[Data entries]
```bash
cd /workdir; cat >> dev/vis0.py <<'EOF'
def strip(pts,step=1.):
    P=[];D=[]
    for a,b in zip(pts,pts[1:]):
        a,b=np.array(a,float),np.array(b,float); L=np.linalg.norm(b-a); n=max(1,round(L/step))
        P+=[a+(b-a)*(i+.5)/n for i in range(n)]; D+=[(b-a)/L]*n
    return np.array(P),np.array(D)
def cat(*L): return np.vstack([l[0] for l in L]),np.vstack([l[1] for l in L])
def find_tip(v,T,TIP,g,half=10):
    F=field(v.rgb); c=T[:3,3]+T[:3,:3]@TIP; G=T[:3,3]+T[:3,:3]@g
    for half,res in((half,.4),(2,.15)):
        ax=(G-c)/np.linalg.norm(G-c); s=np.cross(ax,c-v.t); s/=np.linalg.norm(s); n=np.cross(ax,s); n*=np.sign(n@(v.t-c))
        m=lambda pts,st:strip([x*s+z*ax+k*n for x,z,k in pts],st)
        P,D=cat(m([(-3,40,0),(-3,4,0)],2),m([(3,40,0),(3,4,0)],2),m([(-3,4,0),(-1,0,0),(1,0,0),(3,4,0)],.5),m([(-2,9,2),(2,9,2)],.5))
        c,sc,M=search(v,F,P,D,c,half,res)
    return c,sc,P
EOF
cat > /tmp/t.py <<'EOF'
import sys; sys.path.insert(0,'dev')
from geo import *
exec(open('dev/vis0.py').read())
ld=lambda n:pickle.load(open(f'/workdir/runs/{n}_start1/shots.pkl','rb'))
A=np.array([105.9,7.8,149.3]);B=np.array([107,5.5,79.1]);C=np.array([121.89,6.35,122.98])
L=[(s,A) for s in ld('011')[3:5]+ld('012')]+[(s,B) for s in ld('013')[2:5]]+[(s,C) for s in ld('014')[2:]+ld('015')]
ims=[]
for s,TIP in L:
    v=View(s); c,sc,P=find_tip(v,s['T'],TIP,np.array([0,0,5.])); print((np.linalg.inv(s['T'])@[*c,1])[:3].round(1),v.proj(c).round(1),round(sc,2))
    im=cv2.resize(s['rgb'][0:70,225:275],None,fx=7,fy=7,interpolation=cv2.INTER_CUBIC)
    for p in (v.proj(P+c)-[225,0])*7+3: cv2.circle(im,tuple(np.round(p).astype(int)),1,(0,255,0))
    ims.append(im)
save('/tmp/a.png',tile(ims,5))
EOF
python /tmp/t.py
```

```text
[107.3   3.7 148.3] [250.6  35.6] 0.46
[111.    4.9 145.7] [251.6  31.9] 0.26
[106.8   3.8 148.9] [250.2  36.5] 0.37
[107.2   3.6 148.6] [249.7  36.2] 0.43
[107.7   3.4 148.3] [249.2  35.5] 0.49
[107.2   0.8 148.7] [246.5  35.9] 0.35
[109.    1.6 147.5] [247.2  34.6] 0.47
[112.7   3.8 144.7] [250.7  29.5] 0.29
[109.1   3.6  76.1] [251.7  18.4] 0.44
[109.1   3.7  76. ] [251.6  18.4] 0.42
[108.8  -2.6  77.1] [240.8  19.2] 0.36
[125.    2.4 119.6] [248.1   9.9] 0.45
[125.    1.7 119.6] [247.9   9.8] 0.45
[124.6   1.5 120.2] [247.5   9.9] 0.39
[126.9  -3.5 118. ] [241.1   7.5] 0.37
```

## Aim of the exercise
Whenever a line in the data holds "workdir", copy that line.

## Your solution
cd /workdir; cat >> dev/vis0.py <<'EOF'
ld=lambda n:pickle.load(open(f'/workdir/runs/{n}_start1/shots.pkl','rb'))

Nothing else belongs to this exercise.